I've just run into a little confusion when doing questions on the Homomorphism Theorem.
Say we have a homomorphism $\rho: G \times H \to G$ such that $\rho(g,h) = g,$ where $G \times H$ represents the direct product of groups $G$ and $H$. Then the kernel of $\rho$ will be all elements of $G \times H$ of the form $(e, h)$. So this includes $(e, e)$.
The Homomorphism Theorem states that $\operatorname{image}(\rho)$ is isomorphic to $(G \times H) / \ker(\rho)$.
In this case $\operatorname{image}(\rho) = G$. So $G$ is isomorphic to $(G \times H) / \ker(\rho)$. But if $\ker(\rho)$ contains the identity of $G \times H$ then it seems that $(G \times H) / \ker(\rho)$ does not contain an identity element.
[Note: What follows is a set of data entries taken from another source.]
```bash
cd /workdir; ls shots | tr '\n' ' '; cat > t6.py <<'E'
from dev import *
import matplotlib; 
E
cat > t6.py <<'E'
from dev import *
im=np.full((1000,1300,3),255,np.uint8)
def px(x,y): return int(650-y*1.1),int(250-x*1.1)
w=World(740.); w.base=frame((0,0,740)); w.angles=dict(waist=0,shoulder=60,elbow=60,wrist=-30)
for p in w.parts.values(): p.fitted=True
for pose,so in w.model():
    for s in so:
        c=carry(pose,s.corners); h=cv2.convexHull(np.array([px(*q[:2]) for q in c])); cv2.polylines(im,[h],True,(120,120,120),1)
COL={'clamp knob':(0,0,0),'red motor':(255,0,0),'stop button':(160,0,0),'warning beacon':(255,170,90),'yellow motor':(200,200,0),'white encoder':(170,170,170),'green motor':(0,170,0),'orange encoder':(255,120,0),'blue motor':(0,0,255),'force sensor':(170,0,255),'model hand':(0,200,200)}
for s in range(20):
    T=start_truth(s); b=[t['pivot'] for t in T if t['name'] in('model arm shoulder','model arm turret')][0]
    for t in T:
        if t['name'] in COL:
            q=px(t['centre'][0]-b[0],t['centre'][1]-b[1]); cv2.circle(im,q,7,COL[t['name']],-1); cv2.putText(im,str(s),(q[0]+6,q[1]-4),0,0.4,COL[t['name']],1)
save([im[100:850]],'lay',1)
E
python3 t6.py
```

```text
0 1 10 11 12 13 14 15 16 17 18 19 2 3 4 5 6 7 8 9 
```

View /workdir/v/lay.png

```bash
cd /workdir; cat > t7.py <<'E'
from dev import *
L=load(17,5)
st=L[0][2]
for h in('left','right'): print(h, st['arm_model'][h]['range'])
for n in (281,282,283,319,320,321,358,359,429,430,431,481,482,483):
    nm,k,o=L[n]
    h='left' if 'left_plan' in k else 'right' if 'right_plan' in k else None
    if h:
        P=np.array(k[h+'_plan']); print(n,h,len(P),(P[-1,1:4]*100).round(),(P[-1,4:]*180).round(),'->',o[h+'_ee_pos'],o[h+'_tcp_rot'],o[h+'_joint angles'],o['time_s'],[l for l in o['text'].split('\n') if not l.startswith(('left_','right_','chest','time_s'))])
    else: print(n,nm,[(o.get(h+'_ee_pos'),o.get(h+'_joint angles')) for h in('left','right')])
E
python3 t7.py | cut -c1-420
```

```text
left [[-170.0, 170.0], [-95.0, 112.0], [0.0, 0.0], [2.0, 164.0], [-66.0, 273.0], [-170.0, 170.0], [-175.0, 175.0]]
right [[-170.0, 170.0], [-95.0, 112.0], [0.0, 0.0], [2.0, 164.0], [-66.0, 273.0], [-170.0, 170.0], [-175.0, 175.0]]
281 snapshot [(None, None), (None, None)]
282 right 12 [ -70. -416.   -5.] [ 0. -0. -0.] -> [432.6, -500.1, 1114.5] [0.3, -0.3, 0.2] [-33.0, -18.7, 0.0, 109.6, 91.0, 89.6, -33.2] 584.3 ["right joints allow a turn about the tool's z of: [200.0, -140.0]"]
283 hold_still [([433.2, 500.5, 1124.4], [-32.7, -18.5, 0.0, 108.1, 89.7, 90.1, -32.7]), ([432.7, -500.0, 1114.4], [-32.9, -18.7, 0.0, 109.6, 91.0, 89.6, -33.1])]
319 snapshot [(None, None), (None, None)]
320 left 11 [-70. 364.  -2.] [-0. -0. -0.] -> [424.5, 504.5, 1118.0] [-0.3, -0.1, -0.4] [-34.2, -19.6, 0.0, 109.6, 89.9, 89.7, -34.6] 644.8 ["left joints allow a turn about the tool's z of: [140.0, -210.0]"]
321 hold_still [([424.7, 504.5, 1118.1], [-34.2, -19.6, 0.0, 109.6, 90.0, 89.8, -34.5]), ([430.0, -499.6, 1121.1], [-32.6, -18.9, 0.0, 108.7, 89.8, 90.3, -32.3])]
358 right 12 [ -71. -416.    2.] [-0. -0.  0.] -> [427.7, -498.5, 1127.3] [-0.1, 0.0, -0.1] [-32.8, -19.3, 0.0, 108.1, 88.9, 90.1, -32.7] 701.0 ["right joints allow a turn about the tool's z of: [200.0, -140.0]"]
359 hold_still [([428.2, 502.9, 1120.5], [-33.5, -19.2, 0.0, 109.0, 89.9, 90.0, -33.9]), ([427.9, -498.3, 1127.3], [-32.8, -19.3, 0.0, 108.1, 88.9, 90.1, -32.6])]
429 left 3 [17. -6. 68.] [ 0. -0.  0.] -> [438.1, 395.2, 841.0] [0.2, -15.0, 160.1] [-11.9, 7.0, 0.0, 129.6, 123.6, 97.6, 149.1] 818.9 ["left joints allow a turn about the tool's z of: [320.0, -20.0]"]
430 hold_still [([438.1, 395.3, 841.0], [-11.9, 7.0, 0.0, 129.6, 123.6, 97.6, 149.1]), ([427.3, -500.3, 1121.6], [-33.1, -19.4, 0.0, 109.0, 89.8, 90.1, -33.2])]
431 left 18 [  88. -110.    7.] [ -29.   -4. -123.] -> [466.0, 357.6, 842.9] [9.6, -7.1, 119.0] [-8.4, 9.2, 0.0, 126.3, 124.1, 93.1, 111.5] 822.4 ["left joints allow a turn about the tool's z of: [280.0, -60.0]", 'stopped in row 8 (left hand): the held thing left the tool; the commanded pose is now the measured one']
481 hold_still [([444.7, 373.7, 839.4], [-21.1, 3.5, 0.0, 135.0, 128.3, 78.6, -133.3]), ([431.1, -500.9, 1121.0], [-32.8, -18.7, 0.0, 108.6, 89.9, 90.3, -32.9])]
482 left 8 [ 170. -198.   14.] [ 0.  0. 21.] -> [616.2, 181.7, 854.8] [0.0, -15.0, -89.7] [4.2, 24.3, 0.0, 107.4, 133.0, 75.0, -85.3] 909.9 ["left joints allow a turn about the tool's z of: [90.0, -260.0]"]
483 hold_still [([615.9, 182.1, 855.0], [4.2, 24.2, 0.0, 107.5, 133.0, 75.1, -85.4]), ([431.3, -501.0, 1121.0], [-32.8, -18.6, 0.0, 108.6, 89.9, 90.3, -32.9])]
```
How can $(G \times H) / \ker(\rho)$ be isomorphic to $G$ if it doesn't contain an identity element?
Obviously something in my thought process is wrong so I was hoping someone could help me realise my error :)
$G\times H/ker(\rho)$ does contain an identity element - namely, $[(e, e)]_\rho$, the equivalence class of $(e, e)$ modulo "is sent to the same element by $\rho$."
More generally, if $J$ is any group and $\varphi$ is a homomorphism from $J$, then $J/ ker(\varphi)$'s identity element is $[e_J]_\varphi$ - the equivalence class of the identity element $e_J\in J$, modulo (the equivalence relation induced by) $\varphi$.
Elements in the kernel don't cease to exist, they just get mapped to the identity (which, arguably confusingly, is called "vanishing," but it doesn't mean that they're no longer there).